Четыре окна были закрыты шторами.
«Значит, ещё спят», — мелькнуло у него в голове, и, сам не зная зачем, он проходил взад и вперёд по противоположному тротуару с полчаса.
Из ворот дома Ореховых вышел дворник в красной рубахе и белом фартуке, и Константину Ивановичу его лицо показалось умным и симпатичным. Поглядев на дворника ещё раз, он тихо пошёл назад.
Две недели тянулись как два месяца, — не помогало и отчёркивание дней на календаре. Не хотелось ничего читать. Отец, узнав, что Костя скоро получит выгодный урок, перестал ворчать и даже шутил. Двадцать седьмого сентября Константин Иванович надел новый сюртук и, немного волнуясь, пошёл к Ореховым.
V
В гостиной ждать пришлось недолго. Он прошёлся два раза по мягкому ковру, оправил волосы и сел.

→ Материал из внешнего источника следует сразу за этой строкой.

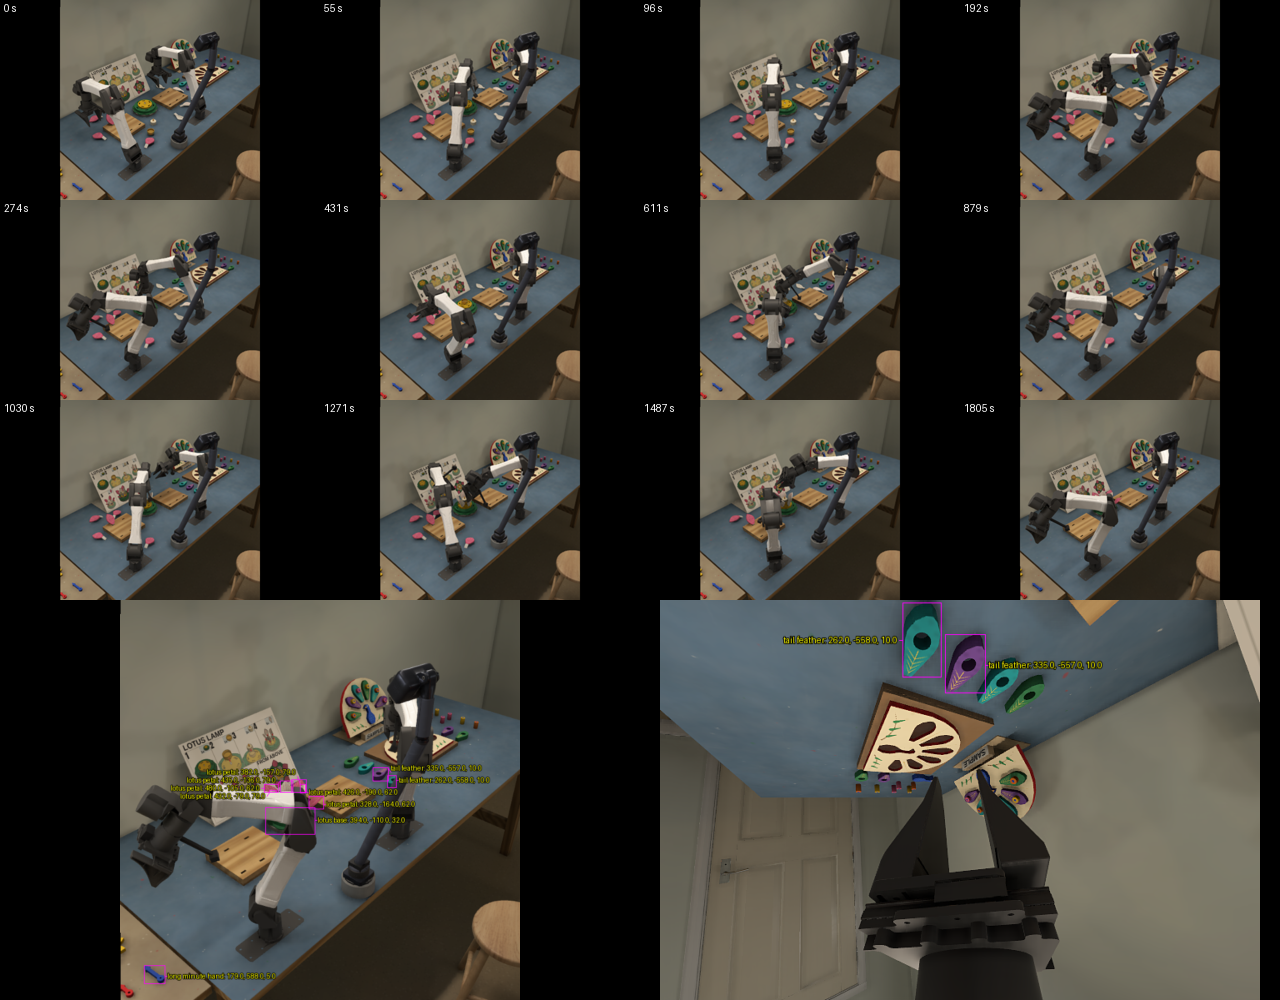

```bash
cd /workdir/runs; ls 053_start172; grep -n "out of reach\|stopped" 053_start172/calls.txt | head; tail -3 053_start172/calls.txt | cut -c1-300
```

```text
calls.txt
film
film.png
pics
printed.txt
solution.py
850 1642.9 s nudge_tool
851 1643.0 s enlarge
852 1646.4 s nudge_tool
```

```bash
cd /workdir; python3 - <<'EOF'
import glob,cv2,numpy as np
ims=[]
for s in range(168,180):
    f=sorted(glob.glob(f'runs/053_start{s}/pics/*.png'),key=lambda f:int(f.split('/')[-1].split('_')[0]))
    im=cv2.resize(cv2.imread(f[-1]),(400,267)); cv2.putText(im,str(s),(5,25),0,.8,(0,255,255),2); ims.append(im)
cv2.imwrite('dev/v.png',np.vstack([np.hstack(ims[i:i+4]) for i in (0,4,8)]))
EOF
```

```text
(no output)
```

Слева стоял открытый рояль, за ним подымались несколько фикусов с пыльными листьями и два олеандра. Мебель была шёлковая золотистая, под цвет обоев. На стенах висело два огромных зеркала, но не было ни одной картины, и это неприятно удивляло глаз. Пахло здесь хорошим табаком и затхлостью давно не выбивавшихся ковров.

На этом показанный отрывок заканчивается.